In the blog post titled Hard Questions, Facebook explains that its team working on safety and security will be doubled this year to 20,000. The current lot of 7,500 content reviewers working at Facebook includes a mix of full-time employees, contractors, and companies that claim to cover all time zones and more than 50 languages. They come from a wide range of backgrounds and professional experiences.

Language proficiency is an important prerequisite for the job. "If someone reports a Tagalog-language post in the middle of the night in the Philippines, for instance, there will always be a Tagalog-speaking reviewer - either locally or based in another time zone - that the report can be routed to for quick review," the blog states. Nudity, however, remains a category of content that can moderated by any reviewer across the globe.

Apart from that, Facebook also looks at how well a reviewer can handling looking at disturbing imagery for too long. Background checks are made and all applicable local employment laws and requirements are also taken care of.

Reviewers, after their hiring process, are taken through steps of pre-training, hands-on learning, and ongoing coaching to keep them updated with policy changes or any decisions that may impact their job. Before they get to the real deal, a minimum of 80 hours is set aside for moderators to learn their tasks on a replica of the original system.
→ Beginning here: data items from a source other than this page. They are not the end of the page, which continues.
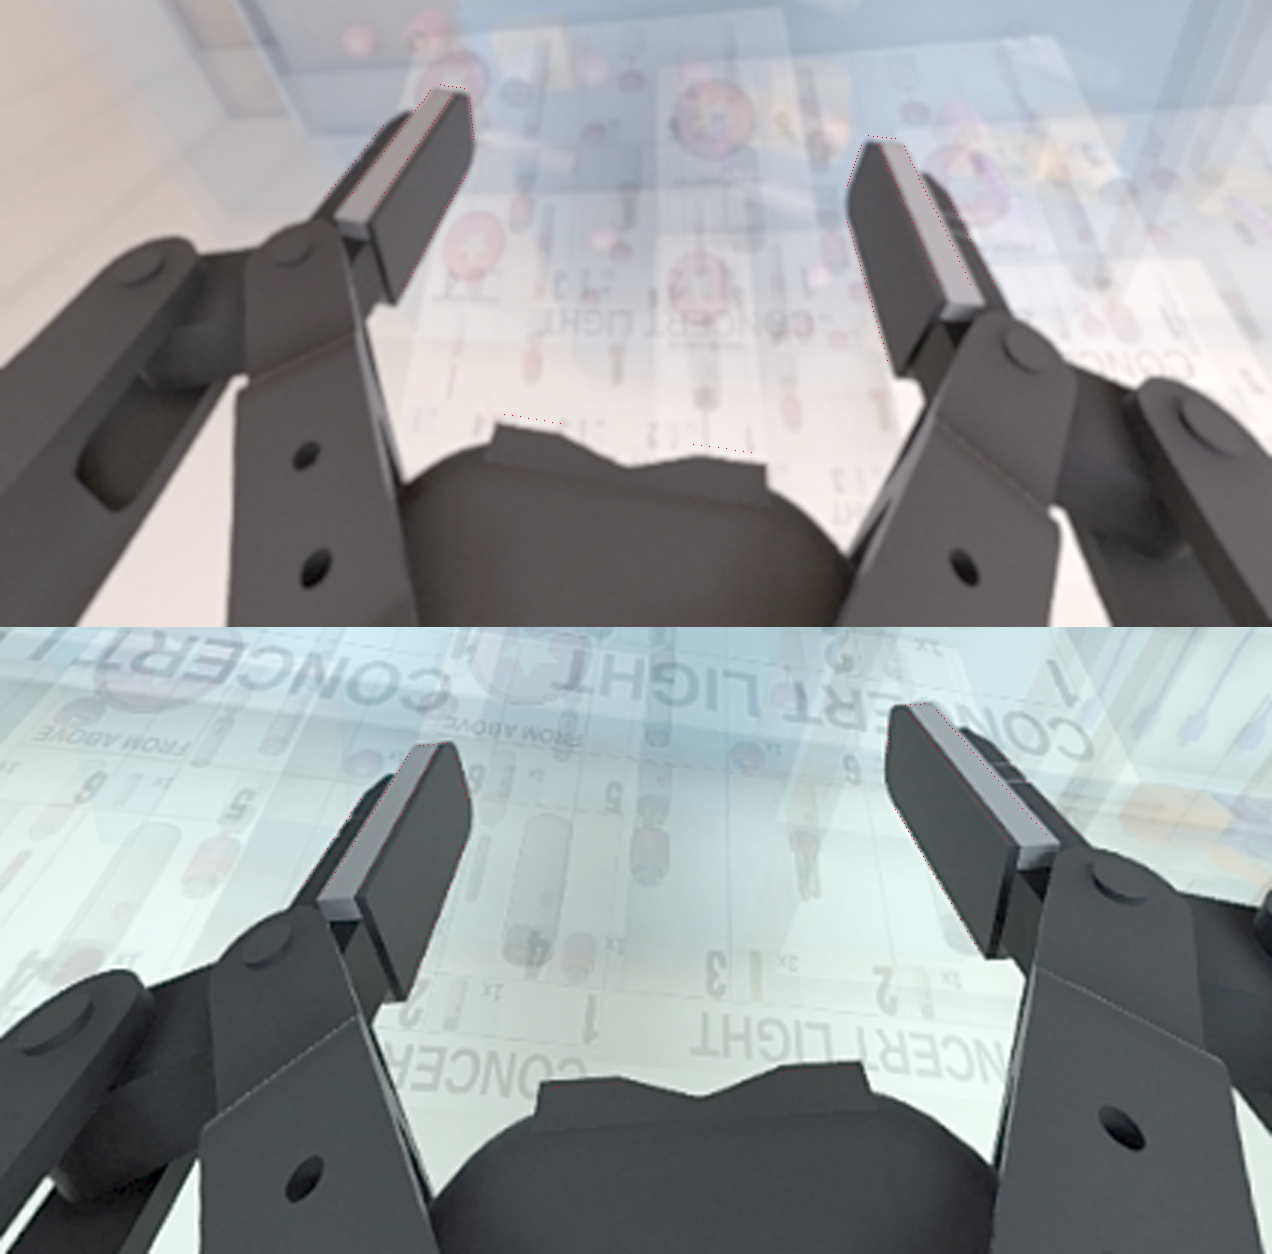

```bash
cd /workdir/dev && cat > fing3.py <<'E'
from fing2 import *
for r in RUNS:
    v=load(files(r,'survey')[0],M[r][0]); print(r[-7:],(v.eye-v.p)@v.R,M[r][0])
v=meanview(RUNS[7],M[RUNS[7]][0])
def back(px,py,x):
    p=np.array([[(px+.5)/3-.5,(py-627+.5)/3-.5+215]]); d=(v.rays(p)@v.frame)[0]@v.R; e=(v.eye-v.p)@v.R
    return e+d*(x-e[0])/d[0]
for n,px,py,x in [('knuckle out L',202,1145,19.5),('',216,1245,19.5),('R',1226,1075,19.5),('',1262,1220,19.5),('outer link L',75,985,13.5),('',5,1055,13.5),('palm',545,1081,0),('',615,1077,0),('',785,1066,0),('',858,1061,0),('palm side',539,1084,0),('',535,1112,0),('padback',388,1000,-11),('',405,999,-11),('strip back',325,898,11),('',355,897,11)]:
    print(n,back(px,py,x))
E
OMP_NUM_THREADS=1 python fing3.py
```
As for the process, Facebook says, "Once something is reported, it's automatically routed to a content review team based on language or the type of violation. This way the team that has specific training in the relevant policy area reviews the report - and, if needed, can escalate it to subject matter experts on the Community Operations Escalations or the content policy teams."

In terms of taking care of the reviewers, Facebook has made available four clinical psychologists across three regions - responsible for designing, delivering and evaluating resiliency programmes. Other than that, all reviewers have access to health care benefits.